If the tensions between movement, perception and the conscious systematization of both cannot be resolved through bodily dispositions alone, then, Simondon claims, the need arises for a heterogeneous mediator,48 or in terms that avoid the dangers of mediation, a transductor arises. Think of the toilet flush, the bucket or the scented candle of our previous examples, as well as the degrees of automation each implies. In all of these cases, as media theorist Aurora Hoel would claim,

object images allow the human being to handle phenomena from extremely disparate orders of magnitude (the very small, large, heavy, hot, cold, toxic, corrosive, etc.) as if these phenomena belonged to an order homogeneous to its own. The introduction of an object image (say, a lever) induces an inventive phase shift in the human-world system by initiating a new middle-order regime of reality in which a new readiness for action comes to prevail: equipped with a lever, the human being can lift loads many times its own weight. In addition to tools and machines, Simondon’s list of object images includes artworks, monuments, clothing fashions, and proverbs in language. Indeed, by his lights, all created objects or artifacts are to some extent adaptive mediators.49

The germinal effect of object-images is that in their transductive potential of resolving disparate tensions between different orders of magnitude, they effectively restore the continuity of activity that has been interrupted. In doing so, object-images restore movement (albeit differentiated), and in restoring movement, they are bootstrapping the imagistic cycle once again (albeit differentiated): a transductive object-image that alters motricity and therefore leads to novel perceptions (remember our discussion on senses and their dependence on the automation of our sensibilities), leading to eventually differentiated systematizations of past and future values. In addition, by dint of their detachability, object-images can be circulated, shared, communicated and transmitted to a radically broader extent, so much so that it would demand the development of a plethora of sciences (those that can be called generic, major or royal) that deal precisely with that: how one can study and optimize the circulation of object-images, from early Enlightenment encyclopedias to endless typologies in architecture. It is these generic sciences that find their ultimate (automated) apotheosis in contemporary artificial intelligence, albeit with a crucial twist.
The breaking of the imagistic cycle that artificial intelligence induces by exhaustingly annotating object-images effectively disables their transductive capacities, in the sense that it deprives them of any indeterminacy. Remember Simondon’s claim that the degree of any technicity is raised when automation leads to an increase of sensitivity to indeterminacy, to outside information, and subsequently that a rise in degrees of indeterminacy allows our sensitivity to be modulated. The thousands upon thousands of heavy, underpaid, human labor hours of annotating literally every object-image that can be of (commercial) interest, make those object-images so determined but also so dependent simply on each other, that new rules emerge in order to sustain a now annotative (and not imagistic) cycle. Due to the demands of the annotative cycle, motricity, perception and temporal systematization are completely cut off: movement and activity are of no interest, besides the activity implied in annotation itself. In the emerging regime of imagistic alienation, not only does the horse never horse but, almost by definition, there is no interest in any invention other than those that restore the continuity of annotative activity.

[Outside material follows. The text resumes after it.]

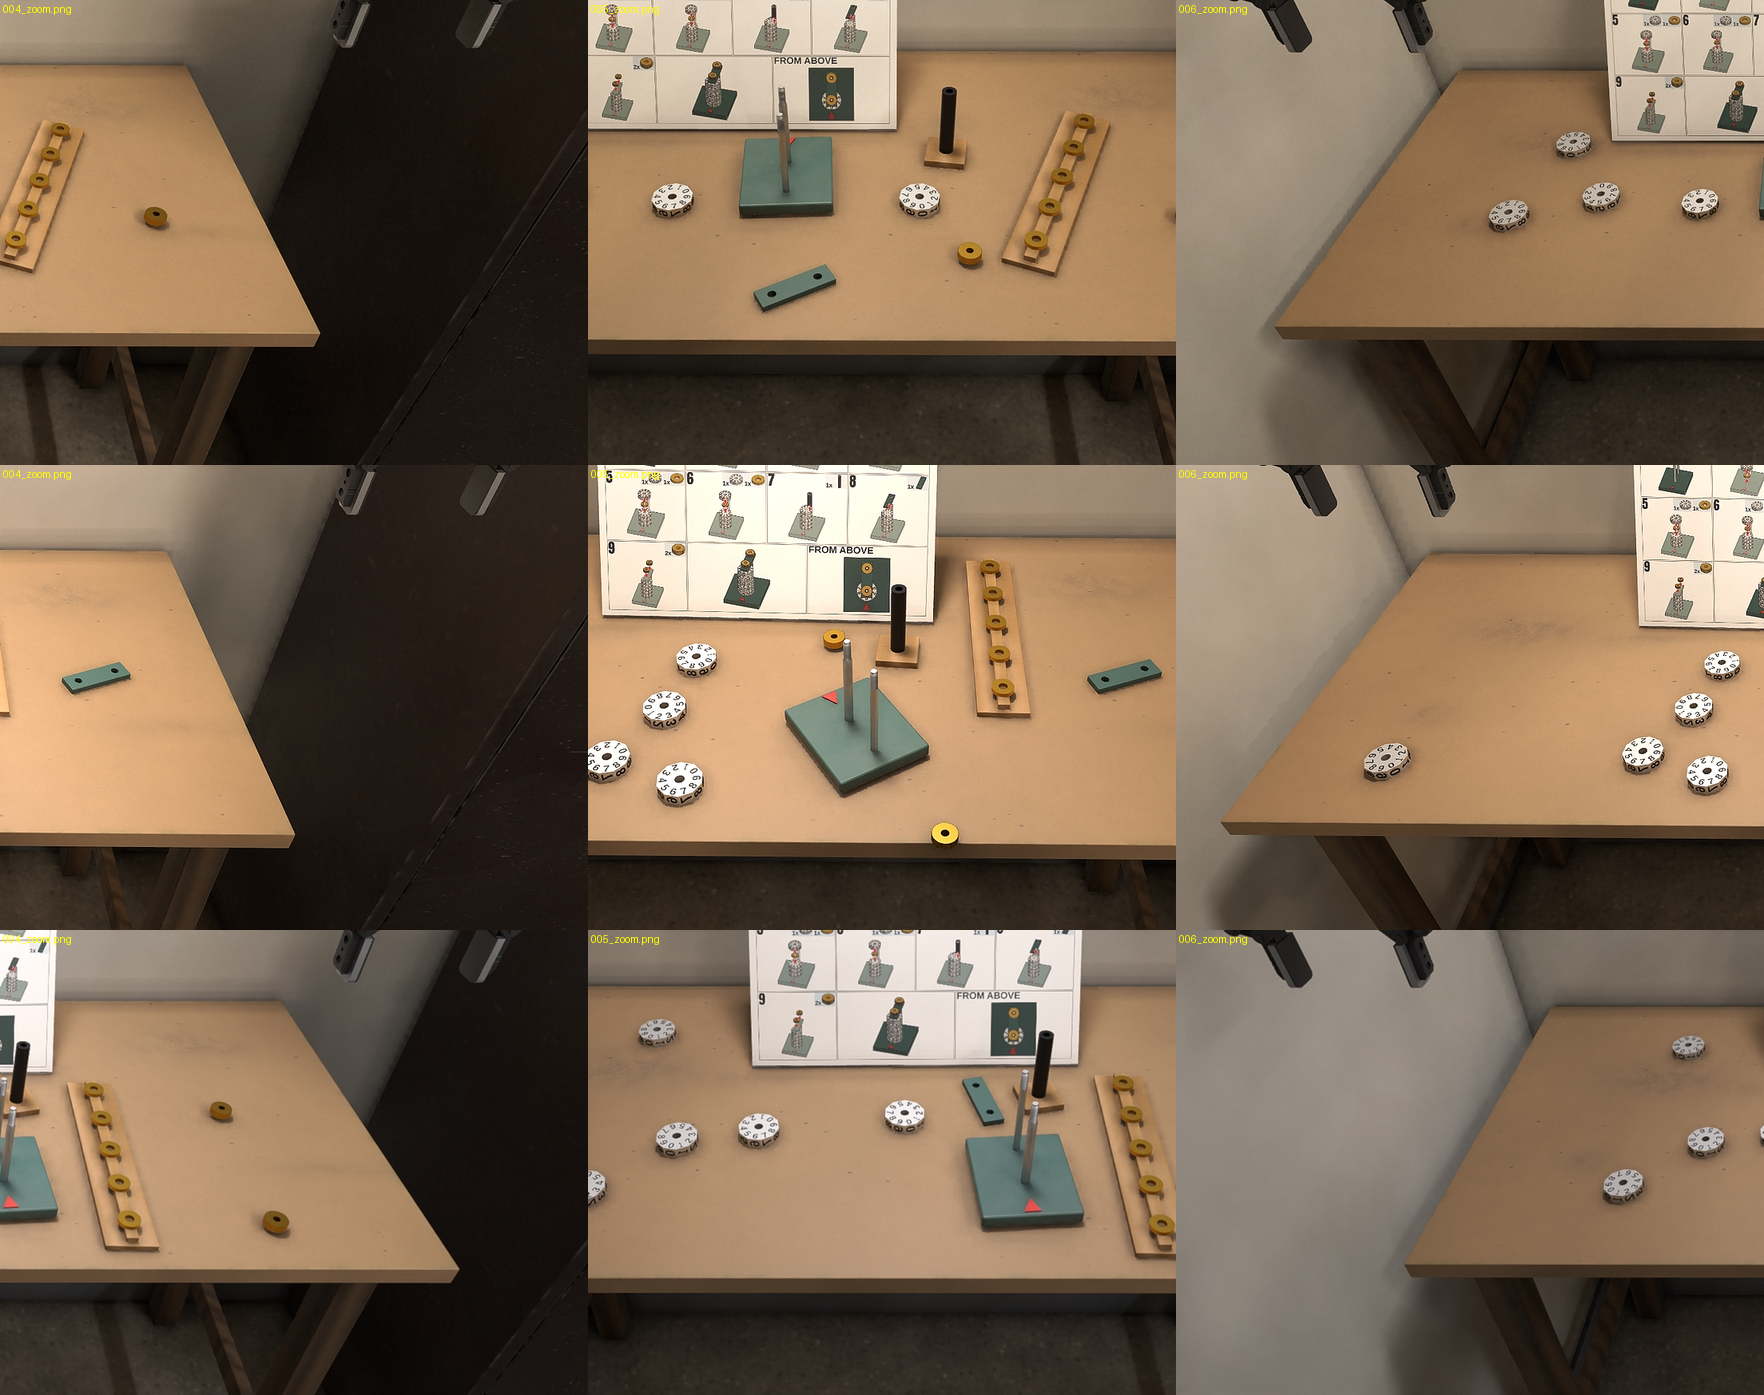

6The Ratcheting of Transindividuation

It should not be surprising that ChatGPT exhibits human-like qualities, given that it was trained by an AI that mimicked humans, who in turn were evaluating an AI that imitated humans pretending to be an improved version of an AI trained on human writing.50 Unfortunately, the circuitous technique known as “reinforcement learning from human feedback” (RLFH) inherently limits the output to statistical aggregates, cut off from eventful forms. The profound axiological implication can be summed up in the adage “no invention, no transindividuation,” and vice versa. Novel norms and values (sense) do not emerge between fully formed individuals; rather, they emerge through them. By harnessing the spiraling and ratcheting process of imag(in)ing, the transindividual relation bypasses the existing individual and collective reticulations. To genuinely think differently, one must first feel differently, and this is accomplished exclusively by transforming and acting upon life, not by representing it.51 In his treatise on attention, the Simondonian scholar Yves Citton refers to Bernard Aspe’s astute description of the “transindividual”:

It is only in a community that emotion can take place as such. And the fact that it can take place signifies that it can be extended in an action on the world. Emotion does not call for an outpouring, but an overturning of individuated structures, which can only be performed communally. … The transindividual relation passes through individuals, incorporating them into a reality that is larger than them: a system of resonance. Before individuals, there is the preindividual; but beyond, there is the system of resonance. It is when it gives rise to a particular consistence that the transindividual relation configures itself as it gives birth to this new being: the group of interiority, or the transindividual collective. This can be understood as a ‘unified system of reciprocal beings’, and it is this reciprocity that enables the resonance effect. … The paradigm of the transindividual collective for Simondon is the group of researchers or rather inventors – because it is in invention that the transindividual relation best reveals its fecundity.52

In simpler terms, communities have no teleology. They lack a predetermined purpose but derive sense from their coupling with an (indeterminate) environment.53 Affectivity therefore takes precedence over perception: “perception always presupposes a certain unity of a perceiving subject, whereas affectivity is a transductive operation, which constantly changes and is changed both by internal impulses and external sensations.”54 Inventiveness is contingent upon the creation of images that transduce anticipation, perception, and (over)saturated memory, much like Whitehead’s concept of “non-bifurcated experience.”55 This process, akin to what Deleuze describes as dramatization, involves adopting an artificial or constructivist attitude where the resultant state of metastability becomes a necessary condition for the ontogenetic cycle of imag(in)ing to start anew.56 Put more straightforwardly, dramatization serves as the antidote not only to optimization, but also to the “bifurcation of nature” that Alfred North Whitehead denounced as the most serious error of modern Western thought.57 ), 26–48.] Residing within the non-apodictic realm of metastability entails operating far from equilibrium, where the boundary between facts and values is far from clear-cut, and where resingularization may occur. The radical empiricist (organicist) conception of sense and sensibility simply defies mechanicism, substantialism and hylomorphism. Instead, it adheres to immanent causality or absolute form, which is not linear but recursive.58 As a result, any strenuous attempts to reduce the (ineffable and incomputable) event of worlding through imag(in)ing and imag(in)ing through worlding condemns us to what Antoinette Rouvroy, an authority on algorithmic governmentality, describes as acquiescence to a transcendental platitude.59 To guard against the allure of clichés disguised as truths, we conclude with her cautionary list. Ultimately, the value of interesting theories lies in their capacity to challenge essentialist ideas about the world.60 Print it, read it, and commit it to memory to avoid succumbing to the temptation of reductionism and ceaseless annotation that merely offers a facile capture of thinking.61 We ought to stop…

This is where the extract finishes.